What A Post-Obama Administration May Mean For The African Growth And Opportunity Act

From Daily Nation. Story by Kevin J. Kelly

Apart from the bogus “birther” claim that U.S. President Barack Obama was born in Kenya, Africa has barely been mentioned by either presidential candidate Hillary Clinton or Donald Trump during the campaign.

That silence extends to the African Growth and Opportunity Act, which allows most products from 38 eligible sub-Sahara countries to export goods to the U.S. duty-free.

Sixteen years since its launch, AGOA has not driven industrial development in Africa as had been anticipated.

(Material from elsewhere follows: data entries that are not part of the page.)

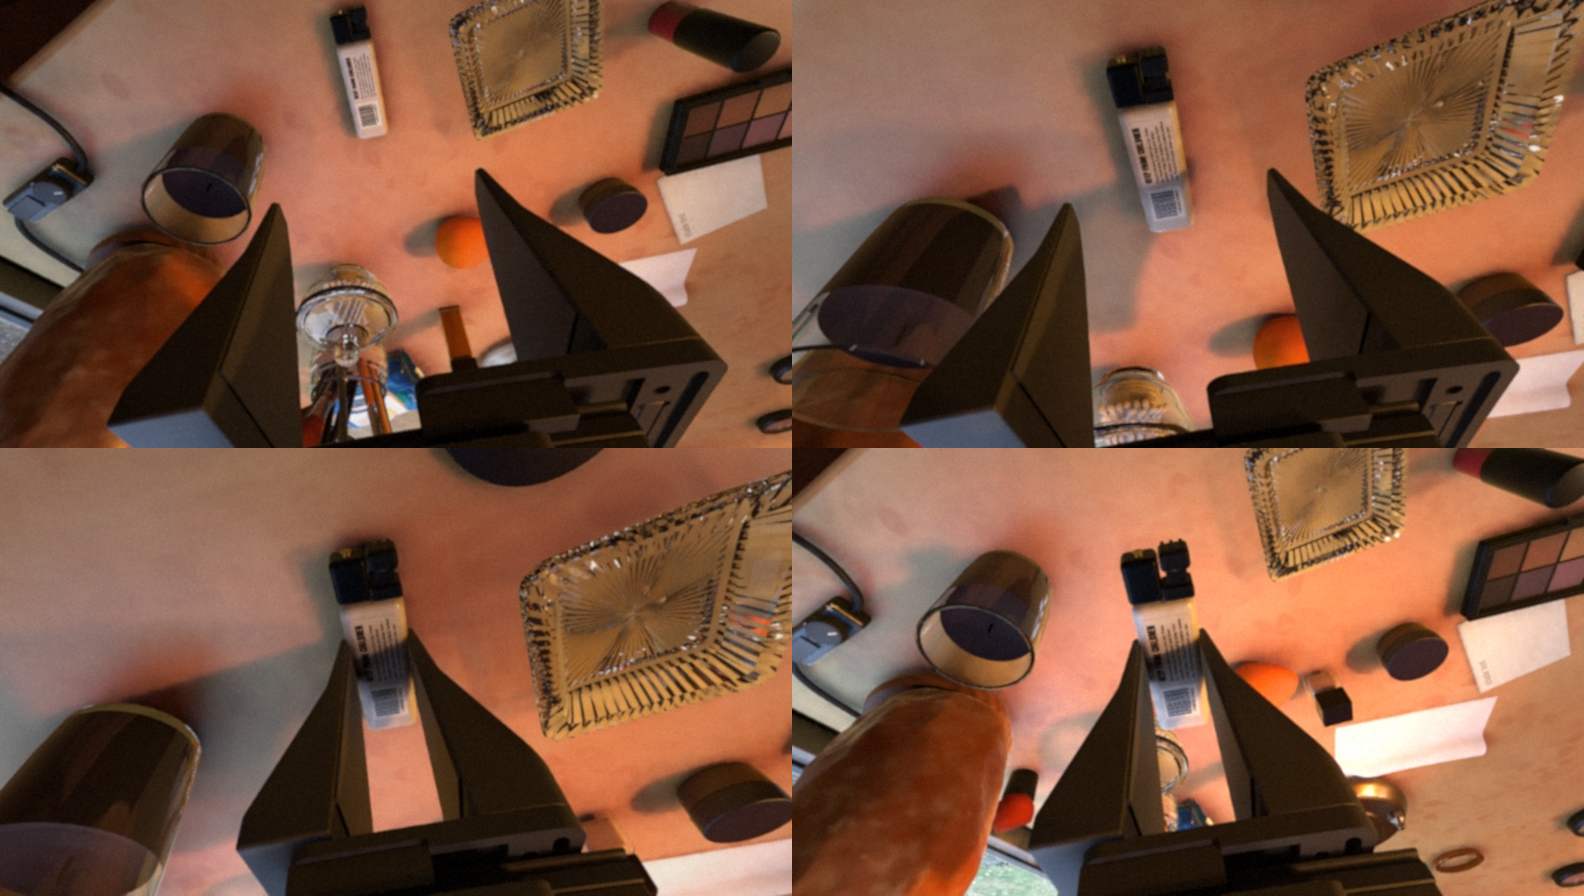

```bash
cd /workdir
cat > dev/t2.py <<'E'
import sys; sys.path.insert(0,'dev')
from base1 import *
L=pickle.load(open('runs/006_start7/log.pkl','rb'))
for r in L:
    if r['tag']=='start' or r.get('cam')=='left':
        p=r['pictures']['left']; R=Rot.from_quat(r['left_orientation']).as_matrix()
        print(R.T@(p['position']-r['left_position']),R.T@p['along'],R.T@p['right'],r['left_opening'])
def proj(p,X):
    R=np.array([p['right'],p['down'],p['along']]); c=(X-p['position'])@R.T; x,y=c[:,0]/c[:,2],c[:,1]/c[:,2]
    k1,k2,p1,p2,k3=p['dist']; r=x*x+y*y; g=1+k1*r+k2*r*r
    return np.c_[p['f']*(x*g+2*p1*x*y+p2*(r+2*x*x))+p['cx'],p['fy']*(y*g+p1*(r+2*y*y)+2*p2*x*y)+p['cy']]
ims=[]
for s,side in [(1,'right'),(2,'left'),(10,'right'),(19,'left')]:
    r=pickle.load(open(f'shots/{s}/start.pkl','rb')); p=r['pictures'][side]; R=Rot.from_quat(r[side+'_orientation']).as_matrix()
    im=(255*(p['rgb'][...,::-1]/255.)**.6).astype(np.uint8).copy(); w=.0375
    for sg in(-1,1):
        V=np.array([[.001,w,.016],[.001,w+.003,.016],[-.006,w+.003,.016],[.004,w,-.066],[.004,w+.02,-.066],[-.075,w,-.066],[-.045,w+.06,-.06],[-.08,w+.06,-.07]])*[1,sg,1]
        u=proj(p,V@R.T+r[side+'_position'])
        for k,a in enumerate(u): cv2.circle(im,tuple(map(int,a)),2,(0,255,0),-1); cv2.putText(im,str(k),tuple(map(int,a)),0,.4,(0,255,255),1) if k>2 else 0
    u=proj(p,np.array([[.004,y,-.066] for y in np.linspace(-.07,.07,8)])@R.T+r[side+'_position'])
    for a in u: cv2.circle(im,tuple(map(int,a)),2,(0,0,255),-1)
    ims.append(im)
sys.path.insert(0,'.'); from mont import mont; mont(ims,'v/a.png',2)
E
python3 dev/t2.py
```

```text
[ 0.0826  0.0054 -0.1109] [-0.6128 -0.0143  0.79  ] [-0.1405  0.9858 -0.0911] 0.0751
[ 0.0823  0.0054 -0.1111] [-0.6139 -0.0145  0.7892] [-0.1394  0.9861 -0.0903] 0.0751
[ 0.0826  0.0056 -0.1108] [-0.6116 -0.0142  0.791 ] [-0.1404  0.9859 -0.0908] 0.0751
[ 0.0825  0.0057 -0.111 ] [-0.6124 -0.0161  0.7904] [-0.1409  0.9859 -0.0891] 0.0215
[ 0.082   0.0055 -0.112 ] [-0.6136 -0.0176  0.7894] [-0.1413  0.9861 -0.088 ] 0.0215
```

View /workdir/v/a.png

But the program has served as a catalyst for increased textile production and associated job growth in Kenya and other countries. AGOA is viewed positively even in countries where its benefits have not been felt.

In the years following its enactment during the Bill Clinton presidency, AGOA has stirred little opposition from Democrats or Republicans, largely because it has not amounted to much of a threat to U.S. workers.

The Congress recently approved a 10-year extension of presidency of with strong support from members of the major parties.

Trade deals criticized as harmful to U.S. economic interests have, however, emerged as a key issue in the race for the White House.

Trump has been forceful in condemning such agreements, and the resonance of his arguments has led his Democratic rival to take a similar stance.

The candidates’ expressed opposition to trade schemes favorable to exporters in the developing world raises the question of whether the next White House occupant might want to undo or weaken AGOA.

Should Trump overcome odds against winning the Nov. 8 election, he could include AGOA as part of a general offensive against U.S. trade agreements.

“But the Republican leader will not have the support of Congress to reverse AGOA, even if he wants to,” said Stephen Hayes, head of the Washington-based Corporate Council on Africa.

Clinton may adopt a cautious approach towards free-trade deals.

“For most of her adult life, she has supported such agreements. AGOA legislation will not be reversed but will run its 10-year course,” said the leader of an association that includes nearly all U.S. firms doing business in Africa.

“AGOA has had little impact on U.S. jobs going overseas, a principal reason for a growing anti-globalism movement.”

Stephen Lande, the head of a Washington consulting firm focused on Africa trade, said there was little danger of AGOA being scaled back.

He said any threat to the program would not arise from political factors in the U.S. but from what Washington viewed as potentially unfair competition on the part of the European Union.

African regional trade blocs are in talks with the E.U. on deals that would allow E.U. goods to enter the continent duty-free.

Michael Froman, the Obama administration’s top trade official, has said business relations may be affected with countries that put U.S. exports at a disadvantage as a result of preferential deals with the E.U.

He added that a more positive point worth considering was how a Clinton administration could seek to expand trade with Africa.

“AGOA could be improved by liberalizing its rules of origin,” he said.

The rules require that products intended for the U.S. market must include a substantial share of Africa-made components.

Lande cited Africa’s agriculture as offering potential for growth through AGOA. The U.S. could allow farm products such as leaf tobacco and sugar to qualify as duty-free imports.

A Clinton administration might promote economic development in Africa more effectively by focusing on regional trade integration rather than on AGOA.

The White House could develop incentives for countries in other parts of the continent to make as much progress on integration as has the East African Community.

“Africa is a much stronger negotiator as a group than as a collection of individual countries,” Lande said.